Clement took Seth’s hand and spoke to her, bidding her a private farewell, Zanja thought. But they looked into each other’s eyes, and then Seth turned her head to say over her shoulder, “I’ll come to Travesty in the morning. Would someone call the Peace Committee together for breakfast with me?”
“I’ll do it,” said Zanja.
“That won’t be necessary,” said Gilly. “The committee is here in the garrison, all of them, scattered in various companies. I’ll send some notes around and have all of them meet you somewhere.”
Seth stared at him, and then looked at Emil, as if to ask whether it was really true. Emil said, “I’ll have Garland send over some decent food for you.”

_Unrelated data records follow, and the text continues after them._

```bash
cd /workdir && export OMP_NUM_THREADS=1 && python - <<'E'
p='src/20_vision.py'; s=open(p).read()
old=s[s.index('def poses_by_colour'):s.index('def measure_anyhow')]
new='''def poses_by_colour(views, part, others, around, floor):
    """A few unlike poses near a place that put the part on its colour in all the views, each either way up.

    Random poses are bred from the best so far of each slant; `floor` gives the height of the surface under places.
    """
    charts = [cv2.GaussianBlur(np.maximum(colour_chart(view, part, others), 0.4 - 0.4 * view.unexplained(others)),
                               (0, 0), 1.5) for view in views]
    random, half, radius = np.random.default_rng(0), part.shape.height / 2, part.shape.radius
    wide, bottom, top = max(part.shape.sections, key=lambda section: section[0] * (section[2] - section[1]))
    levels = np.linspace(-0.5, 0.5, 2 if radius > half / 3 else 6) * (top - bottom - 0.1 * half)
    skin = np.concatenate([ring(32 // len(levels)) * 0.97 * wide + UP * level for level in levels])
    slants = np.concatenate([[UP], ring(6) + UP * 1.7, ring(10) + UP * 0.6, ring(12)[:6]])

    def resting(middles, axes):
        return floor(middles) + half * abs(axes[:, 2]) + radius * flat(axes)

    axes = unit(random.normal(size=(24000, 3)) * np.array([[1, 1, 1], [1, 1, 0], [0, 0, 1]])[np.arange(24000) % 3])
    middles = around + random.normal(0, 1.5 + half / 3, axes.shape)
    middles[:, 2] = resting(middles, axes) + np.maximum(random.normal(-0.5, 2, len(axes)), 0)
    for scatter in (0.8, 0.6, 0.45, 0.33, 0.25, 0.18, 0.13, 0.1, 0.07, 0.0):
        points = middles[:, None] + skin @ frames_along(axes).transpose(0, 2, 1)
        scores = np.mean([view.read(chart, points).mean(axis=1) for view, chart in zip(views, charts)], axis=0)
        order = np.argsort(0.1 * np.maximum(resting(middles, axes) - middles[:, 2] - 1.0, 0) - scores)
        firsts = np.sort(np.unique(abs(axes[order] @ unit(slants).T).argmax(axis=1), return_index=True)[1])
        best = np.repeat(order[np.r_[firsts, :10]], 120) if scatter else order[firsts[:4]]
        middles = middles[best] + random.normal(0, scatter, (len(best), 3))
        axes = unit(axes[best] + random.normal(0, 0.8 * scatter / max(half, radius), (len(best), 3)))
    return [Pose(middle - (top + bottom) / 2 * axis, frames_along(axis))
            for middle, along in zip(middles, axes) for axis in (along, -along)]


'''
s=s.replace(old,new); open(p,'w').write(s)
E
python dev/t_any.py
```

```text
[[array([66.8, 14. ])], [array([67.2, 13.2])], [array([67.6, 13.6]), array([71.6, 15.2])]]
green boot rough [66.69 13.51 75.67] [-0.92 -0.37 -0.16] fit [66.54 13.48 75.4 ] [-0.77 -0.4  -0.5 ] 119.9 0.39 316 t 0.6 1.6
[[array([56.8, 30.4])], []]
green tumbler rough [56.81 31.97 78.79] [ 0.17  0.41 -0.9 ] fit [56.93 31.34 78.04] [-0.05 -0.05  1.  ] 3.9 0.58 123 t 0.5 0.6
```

“It took those two long enough,” Karis muttered, as they started into the city behind the rattling wagon, with the other Paladins walking close to her. Her bandaged feet were in slippers that someone at High Meadow Farm had hastily made for her. She was not limping, though she was walking very carefully. Her feet had bled all over Shaftal in the last few months, and many a farmer would soon be surprised by the inexplicable fertility of fields she had crossed.
Emil took Zanja’s elbow. A lamp burned on a nearby corner, and she saw tears shining on his face. “Gods know you’ve got plenty to weep about,” she said.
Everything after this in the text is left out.